Buff

2007 04 17

A few months after I started working, I realized I was stuck in something serious. Around me were people who had been doing this, walking into this building in the morning and leaving it at night, for years, and would continue to do it for the foreseeable future. Even with city turnover as it is, there are people here for whom work is more native than home.

This sort of realization affects you in different ways. One day you wake up and maybe the only thing on your mind is doing your best! and having a good time of showing off how legit you are. A week later it might be that all you can think about is retiring to an island somewhere, to whittle or breathe the air or whatever. But for me, consistently, I look at the free food we have, and I look at the asses of the people who had clearly been here awhile, and I put two and two together and I get “angioplasty at 35”.

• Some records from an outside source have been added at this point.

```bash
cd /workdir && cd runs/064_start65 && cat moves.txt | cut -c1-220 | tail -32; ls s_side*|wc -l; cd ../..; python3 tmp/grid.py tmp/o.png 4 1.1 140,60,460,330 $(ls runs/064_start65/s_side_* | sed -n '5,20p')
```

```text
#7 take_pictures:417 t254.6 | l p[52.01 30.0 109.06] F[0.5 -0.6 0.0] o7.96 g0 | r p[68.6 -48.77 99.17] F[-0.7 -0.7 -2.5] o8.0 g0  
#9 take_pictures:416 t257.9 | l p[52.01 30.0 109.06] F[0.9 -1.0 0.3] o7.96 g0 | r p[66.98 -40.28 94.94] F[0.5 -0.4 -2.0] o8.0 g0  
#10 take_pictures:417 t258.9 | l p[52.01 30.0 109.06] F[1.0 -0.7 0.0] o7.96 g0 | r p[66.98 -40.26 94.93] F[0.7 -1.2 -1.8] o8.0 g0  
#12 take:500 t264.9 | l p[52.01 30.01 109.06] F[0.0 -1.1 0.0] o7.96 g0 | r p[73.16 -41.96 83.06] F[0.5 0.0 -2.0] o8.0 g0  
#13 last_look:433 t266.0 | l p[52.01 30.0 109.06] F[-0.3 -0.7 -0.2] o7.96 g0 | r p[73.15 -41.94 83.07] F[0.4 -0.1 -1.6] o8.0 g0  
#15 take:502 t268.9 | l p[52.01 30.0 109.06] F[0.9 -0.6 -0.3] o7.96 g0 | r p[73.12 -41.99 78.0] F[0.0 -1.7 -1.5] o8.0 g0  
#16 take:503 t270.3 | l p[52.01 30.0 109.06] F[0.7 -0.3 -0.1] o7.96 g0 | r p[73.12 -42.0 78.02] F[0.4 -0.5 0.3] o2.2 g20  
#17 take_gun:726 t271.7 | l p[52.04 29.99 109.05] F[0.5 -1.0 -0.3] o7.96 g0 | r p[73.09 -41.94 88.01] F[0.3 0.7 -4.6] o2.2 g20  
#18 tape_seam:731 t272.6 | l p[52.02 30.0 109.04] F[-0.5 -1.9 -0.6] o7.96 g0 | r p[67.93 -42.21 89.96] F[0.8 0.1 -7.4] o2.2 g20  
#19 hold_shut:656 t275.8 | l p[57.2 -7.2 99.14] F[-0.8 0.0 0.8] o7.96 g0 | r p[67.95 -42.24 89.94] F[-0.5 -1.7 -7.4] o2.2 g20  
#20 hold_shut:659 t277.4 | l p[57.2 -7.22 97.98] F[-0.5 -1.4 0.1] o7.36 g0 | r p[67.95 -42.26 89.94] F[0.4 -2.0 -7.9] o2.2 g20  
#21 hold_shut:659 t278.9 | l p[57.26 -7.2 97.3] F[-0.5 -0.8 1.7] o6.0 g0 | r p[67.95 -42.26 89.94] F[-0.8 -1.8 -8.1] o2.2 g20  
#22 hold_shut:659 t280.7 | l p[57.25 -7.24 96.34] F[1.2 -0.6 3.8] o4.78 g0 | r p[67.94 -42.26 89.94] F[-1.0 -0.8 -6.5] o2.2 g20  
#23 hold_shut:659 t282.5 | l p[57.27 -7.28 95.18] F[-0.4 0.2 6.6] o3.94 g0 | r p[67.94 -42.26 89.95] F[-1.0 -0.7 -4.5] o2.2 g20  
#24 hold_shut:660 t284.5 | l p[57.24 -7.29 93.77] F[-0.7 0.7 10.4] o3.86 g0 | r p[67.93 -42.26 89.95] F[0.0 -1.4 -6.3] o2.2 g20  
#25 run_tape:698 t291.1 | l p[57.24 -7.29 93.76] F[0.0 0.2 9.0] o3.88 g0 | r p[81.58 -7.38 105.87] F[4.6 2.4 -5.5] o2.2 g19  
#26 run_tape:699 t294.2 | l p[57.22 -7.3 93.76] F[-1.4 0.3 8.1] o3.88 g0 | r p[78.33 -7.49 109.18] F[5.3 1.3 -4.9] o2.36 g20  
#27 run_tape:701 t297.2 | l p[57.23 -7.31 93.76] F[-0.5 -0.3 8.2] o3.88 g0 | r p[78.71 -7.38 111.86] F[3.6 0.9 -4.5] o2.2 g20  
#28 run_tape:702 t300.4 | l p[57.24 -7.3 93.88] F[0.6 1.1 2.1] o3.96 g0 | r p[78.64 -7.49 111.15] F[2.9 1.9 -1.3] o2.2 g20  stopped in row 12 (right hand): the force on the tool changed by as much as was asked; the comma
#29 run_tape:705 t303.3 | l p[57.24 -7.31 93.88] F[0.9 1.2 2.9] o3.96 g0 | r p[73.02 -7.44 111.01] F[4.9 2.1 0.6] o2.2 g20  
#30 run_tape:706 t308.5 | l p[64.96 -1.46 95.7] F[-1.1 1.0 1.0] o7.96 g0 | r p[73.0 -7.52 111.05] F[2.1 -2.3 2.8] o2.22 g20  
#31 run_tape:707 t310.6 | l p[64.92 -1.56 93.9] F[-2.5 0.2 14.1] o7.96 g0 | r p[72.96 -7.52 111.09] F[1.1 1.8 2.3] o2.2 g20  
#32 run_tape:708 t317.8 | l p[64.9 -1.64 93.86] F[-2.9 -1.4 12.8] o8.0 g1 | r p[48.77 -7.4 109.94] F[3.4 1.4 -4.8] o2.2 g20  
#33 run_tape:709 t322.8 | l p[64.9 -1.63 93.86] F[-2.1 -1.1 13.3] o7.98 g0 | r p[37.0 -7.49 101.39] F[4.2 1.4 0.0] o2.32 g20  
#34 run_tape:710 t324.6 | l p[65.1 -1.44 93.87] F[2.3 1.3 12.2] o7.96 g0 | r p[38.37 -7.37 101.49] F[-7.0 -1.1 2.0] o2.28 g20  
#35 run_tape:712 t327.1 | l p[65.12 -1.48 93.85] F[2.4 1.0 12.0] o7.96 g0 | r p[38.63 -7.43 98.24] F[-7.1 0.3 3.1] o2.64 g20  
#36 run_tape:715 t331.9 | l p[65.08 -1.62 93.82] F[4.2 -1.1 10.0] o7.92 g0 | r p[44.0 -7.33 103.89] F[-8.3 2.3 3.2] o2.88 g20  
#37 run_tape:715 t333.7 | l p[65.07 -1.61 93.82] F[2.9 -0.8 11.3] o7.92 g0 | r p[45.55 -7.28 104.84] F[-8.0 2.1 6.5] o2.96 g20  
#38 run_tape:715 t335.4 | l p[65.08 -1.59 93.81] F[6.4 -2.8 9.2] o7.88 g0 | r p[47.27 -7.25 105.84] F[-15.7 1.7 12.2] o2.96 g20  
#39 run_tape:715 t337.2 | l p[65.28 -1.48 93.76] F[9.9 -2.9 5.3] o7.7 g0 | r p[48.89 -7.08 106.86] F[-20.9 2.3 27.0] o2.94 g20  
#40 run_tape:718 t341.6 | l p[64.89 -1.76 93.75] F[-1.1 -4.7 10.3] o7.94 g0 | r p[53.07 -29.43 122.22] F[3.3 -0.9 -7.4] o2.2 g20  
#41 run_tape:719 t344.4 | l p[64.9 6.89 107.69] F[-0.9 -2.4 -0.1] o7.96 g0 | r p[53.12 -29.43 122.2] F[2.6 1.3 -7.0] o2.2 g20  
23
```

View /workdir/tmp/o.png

So, the gym is the answer. And everyone does it! Man, what a social enterprise. At some level, it’s a well-lit bar that you briefly get naked in. There’s flat- screens and hipsters, gay folk and an unspoken, sort of universal code of law. You don’t slam the weights down, for example. You give the bench-presser deference over the cardio guy. You wipe your sweat off the machine! You probably don’t talk to someone in the middle of a set. Anyone who’s spent time pumping the irons can tell you these things.

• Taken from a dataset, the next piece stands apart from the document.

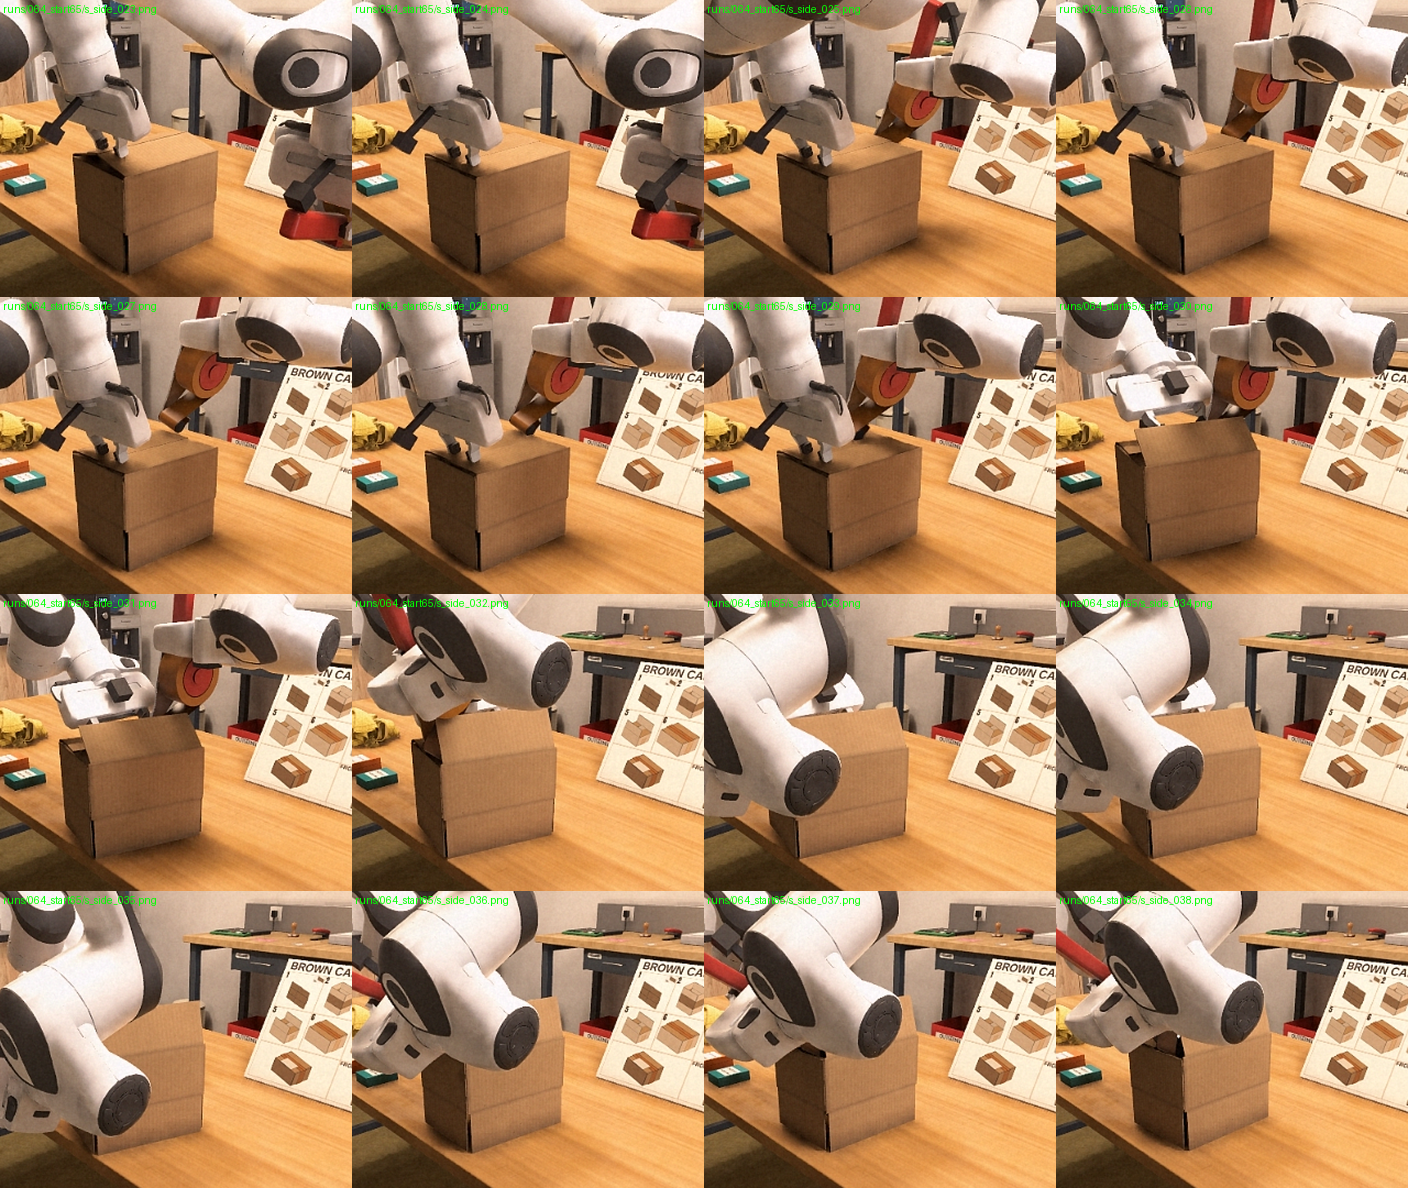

But I encountered something in this place that was altogether new to me--the nomadic personal trainer, for the first time in his native environment. As best as I can deduce, they work like this: the gym will hire a bunch of these guys, so that at any given time there will be 3 or 4 or 6 of them standing around. They probably get some waiter-level wage from the establishment, but to make rent they’ve gotta get out on the floor and hustle. How do you drum up business in this situation? It’s a freaking art, and it’s amazing to watch.

First, they have to make contact with you. There you are, mildly sweaty and observing the Gym Code by keeping roughly to yourself, just finishing a set on the butterfly or pulldown or whatever. There’s the window of opportunity! The trainer swoops in, sits on the machine next to you.

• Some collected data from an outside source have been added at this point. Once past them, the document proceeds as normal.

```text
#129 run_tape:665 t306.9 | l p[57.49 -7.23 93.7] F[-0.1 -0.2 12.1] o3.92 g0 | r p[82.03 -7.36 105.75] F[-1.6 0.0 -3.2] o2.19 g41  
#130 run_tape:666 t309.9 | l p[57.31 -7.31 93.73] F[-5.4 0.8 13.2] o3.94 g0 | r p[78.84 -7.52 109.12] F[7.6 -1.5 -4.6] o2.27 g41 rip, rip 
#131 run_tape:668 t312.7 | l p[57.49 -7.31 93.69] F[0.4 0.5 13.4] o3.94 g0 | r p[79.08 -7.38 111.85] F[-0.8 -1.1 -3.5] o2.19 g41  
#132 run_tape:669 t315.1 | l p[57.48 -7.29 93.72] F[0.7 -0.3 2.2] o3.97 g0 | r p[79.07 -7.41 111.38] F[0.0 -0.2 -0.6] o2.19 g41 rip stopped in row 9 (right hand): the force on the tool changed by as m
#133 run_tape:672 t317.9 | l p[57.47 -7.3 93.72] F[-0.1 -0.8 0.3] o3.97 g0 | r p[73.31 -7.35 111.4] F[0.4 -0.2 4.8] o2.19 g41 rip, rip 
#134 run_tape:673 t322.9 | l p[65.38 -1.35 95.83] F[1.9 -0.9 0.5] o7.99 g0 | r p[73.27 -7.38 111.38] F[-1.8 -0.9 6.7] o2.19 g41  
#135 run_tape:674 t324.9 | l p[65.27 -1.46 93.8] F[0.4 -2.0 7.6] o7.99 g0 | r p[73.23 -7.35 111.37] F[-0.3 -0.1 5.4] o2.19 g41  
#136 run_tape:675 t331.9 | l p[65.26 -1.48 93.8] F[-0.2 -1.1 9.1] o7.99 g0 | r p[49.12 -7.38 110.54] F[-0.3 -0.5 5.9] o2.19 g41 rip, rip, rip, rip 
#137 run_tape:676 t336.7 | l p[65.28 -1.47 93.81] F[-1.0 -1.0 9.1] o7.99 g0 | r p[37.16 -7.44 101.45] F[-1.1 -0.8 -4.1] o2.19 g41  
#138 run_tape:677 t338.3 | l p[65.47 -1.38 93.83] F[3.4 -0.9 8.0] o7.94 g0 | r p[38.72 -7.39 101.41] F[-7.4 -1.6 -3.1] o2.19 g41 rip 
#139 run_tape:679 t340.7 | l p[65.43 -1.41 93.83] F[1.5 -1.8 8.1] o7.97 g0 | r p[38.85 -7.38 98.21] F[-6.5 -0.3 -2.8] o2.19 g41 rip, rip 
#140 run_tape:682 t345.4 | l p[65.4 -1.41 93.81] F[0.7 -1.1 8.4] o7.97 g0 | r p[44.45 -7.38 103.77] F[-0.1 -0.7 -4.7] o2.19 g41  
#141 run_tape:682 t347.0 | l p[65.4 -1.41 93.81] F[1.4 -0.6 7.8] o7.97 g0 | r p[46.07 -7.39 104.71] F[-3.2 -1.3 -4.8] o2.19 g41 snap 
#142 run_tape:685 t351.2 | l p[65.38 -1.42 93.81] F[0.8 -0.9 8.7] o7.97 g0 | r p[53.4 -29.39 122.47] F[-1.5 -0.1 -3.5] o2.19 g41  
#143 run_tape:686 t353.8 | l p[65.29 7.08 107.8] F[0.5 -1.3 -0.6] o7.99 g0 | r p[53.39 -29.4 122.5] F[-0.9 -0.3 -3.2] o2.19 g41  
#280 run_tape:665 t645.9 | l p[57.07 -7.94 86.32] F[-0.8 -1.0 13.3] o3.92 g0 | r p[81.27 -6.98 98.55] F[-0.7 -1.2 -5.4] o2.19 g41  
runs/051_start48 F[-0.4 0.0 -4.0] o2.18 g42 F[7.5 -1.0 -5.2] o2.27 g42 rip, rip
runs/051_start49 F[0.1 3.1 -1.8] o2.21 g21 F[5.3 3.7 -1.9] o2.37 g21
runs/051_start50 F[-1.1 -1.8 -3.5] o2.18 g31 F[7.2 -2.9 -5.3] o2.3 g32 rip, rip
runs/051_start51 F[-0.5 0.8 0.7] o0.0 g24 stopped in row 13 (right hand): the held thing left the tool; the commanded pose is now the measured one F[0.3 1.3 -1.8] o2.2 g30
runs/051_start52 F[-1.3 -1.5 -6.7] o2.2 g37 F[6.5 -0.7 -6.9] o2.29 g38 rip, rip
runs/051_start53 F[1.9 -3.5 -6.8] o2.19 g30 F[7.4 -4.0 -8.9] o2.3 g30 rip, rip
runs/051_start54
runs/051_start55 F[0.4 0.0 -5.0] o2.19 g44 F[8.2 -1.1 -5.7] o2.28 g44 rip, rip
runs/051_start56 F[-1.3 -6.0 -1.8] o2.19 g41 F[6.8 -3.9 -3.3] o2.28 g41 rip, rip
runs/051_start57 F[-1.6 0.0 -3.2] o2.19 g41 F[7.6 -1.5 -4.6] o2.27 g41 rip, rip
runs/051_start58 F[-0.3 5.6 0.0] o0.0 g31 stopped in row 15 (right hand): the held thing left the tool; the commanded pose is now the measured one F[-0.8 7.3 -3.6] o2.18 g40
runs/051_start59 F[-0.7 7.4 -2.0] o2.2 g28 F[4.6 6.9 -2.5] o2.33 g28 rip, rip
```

“Yeah man,” he’ll start, I just got done working that one. The code has been broken, if ever so slightly! “Yeah, I gotta tell you though, I don’t really like it that much.” What? Here’s where it starts.

The guy has to work two completely different angles, without scaring you off. He has to appear friendly, encouraging and helpful; he has to make you comfortable and willing to tell him about “what’re you targeting today?” or if “you’re gonna need a spot on the benchpress next” or whatever. So he’s gotta butter you up a little bit. But at the same time, he has to let you know just how badly you need his help, by telling you how terrible you are at working out on your own!

So that machine you’re on? He doesn’t like it very much--in fact, it kind of sucks. But he’d be happy to show you a better exercise you could try, if you were interested in hiring him for an introductory half-hour session. And you look like you’re ready for it, look like you’ve got a lot of potential, man, but your form could use a little work right here, and was that you he saw over at the freeweights a little while ago? He wasn’t going to say anything, but you were way off on those curls.

It’s got to be a script that they use. I’ve heard it three times from three different people. And I guess it works! I mean, not on me. My form sucks, I’m not working to my potential… in fact, I’m basically a lazy bastard and am completely wasting the money I spend on the membership. I go three times a week, halfass a workout on the machines and weights, run my 2 or 3 miles, and get out of there hoping I’ve delayed the triple bypass by another month or two. But I definitely get a kick out of the pitch.